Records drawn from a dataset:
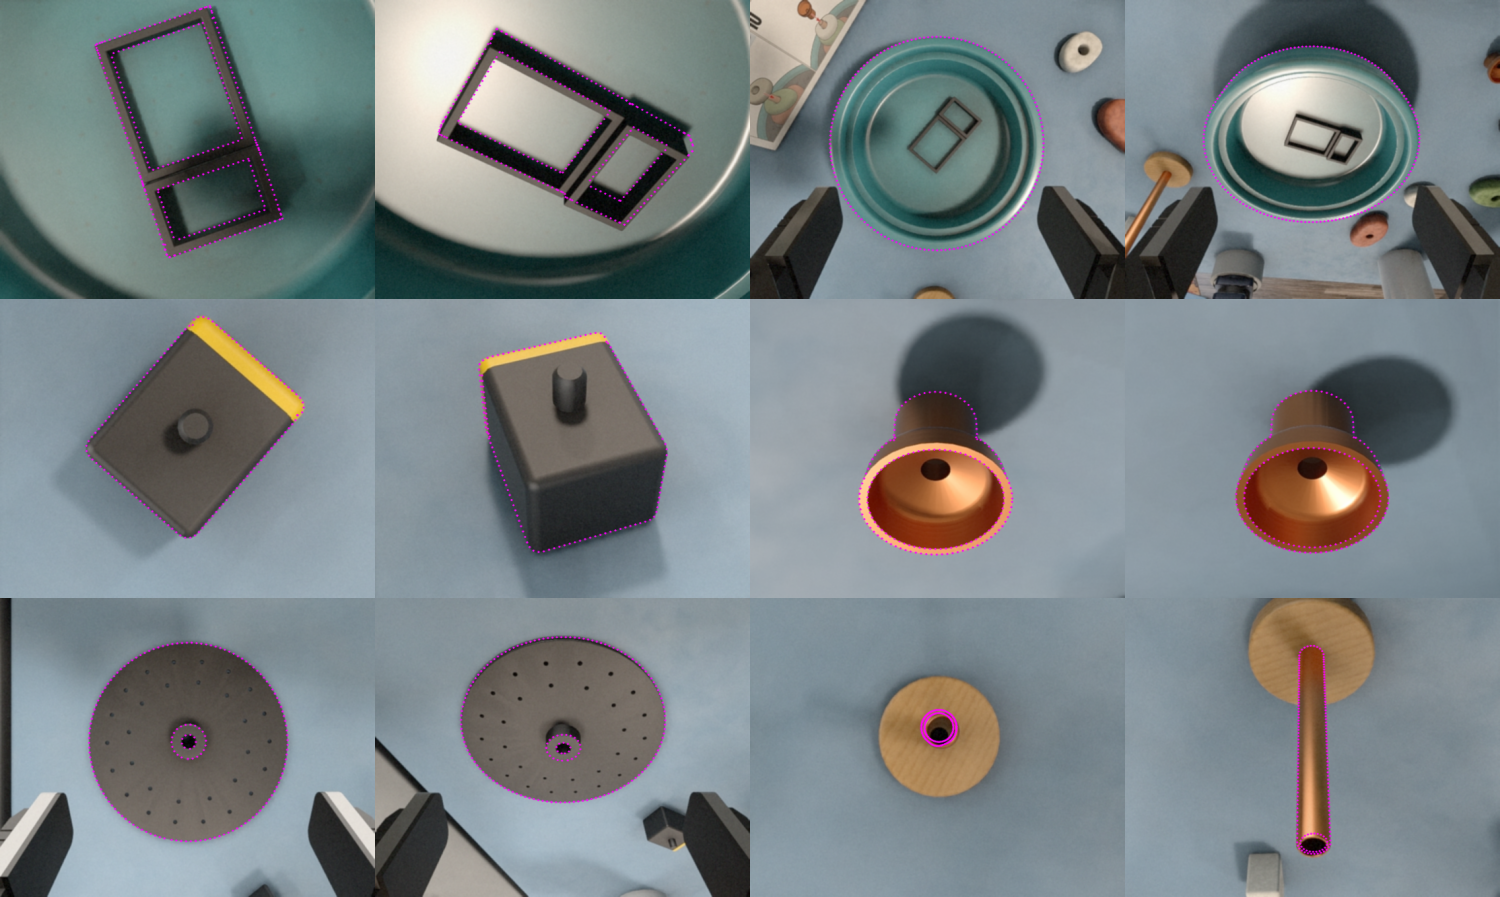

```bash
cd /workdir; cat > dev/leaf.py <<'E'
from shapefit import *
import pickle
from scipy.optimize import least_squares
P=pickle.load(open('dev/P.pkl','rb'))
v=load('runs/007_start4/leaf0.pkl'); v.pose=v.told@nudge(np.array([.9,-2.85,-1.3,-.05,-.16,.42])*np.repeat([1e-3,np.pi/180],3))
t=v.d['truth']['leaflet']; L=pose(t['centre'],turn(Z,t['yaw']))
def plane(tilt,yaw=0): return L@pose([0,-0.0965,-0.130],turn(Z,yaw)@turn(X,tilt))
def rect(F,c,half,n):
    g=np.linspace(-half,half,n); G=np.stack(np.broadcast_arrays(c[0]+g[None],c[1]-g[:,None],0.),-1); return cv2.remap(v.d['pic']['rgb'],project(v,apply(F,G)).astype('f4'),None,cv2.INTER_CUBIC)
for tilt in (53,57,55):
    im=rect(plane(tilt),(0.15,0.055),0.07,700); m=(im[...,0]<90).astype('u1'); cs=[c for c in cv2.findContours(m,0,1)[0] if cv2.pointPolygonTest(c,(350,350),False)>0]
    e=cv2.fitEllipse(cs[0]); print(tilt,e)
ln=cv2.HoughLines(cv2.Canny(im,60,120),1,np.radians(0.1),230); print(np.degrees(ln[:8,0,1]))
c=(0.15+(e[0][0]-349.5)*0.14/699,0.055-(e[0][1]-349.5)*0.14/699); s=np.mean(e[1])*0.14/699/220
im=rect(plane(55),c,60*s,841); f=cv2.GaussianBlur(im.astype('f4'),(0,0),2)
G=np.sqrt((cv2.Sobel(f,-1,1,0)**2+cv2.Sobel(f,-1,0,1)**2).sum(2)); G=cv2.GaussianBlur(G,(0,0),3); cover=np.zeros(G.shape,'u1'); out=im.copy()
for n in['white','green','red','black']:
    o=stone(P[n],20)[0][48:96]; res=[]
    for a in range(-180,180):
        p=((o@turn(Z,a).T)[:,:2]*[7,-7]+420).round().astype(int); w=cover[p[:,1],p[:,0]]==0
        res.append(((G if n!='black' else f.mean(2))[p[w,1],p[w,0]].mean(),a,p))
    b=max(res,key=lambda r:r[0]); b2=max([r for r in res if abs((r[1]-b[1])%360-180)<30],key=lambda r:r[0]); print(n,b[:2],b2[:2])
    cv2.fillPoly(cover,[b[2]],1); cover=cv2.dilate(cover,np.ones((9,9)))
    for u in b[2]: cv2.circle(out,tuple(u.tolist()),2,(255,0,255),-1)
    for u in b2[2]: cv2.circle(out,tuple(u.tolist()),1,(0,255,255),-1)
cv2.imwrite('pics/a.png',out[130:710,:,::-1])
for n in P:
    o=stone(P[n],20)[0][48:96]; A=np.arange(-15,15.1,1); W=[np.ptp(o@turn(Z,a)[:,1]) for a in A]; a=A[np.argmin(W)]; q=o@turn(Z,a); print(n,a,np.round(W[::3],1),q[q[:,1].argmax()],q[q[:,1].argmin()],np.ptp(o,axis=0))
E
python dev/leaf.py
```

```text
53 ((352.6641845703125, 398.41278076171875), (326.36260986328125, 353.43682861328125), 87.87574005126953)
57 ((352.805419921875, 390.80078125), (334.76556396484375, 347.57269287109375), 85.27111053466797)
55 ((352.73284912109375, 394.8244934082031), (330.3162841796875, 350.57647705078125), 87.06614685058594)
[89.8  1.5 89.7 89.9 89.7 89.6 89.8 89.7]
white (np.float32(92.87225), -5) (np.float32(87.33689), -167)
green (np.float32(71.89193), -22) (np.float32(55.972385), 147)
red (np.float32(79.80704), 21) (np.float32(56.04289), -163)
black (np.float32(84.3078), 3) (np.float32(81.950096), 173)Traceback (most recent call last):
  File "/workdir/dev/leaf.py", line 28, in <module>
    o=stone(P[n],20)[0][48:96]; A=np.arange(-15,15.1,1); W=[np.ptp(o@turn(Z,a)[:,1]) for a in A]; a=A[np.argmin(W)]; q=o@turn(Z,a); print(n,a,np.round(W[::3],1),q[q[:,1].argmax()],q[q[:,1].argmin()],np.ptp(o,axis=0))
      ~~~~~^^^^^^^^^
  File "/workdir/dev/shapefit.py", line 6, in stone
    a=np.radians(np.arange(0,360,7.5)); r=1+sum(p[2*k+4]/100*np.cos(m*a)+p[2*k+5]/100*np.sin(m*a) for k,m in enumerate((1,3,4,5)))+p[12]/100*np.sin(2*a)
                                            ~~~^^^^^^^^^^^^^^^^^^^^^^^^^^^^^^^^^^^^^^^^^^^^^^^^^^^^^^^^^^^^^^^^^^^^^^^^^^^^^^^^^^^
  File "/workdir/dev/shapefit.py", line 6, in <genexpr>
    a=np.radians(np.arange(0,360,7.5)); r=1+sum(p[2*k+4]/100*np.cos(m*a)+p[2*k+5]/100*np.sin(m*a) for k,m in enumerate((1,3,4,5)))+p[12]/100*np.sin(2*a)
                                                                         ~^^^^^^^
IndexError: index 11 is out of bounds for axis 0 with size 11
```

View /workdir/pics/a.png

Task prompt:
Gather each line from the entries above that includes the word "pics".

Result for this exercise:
cv2.imwrite('pics/a.png',out[130:710,:,::-1])
View /workdir/pics/a.png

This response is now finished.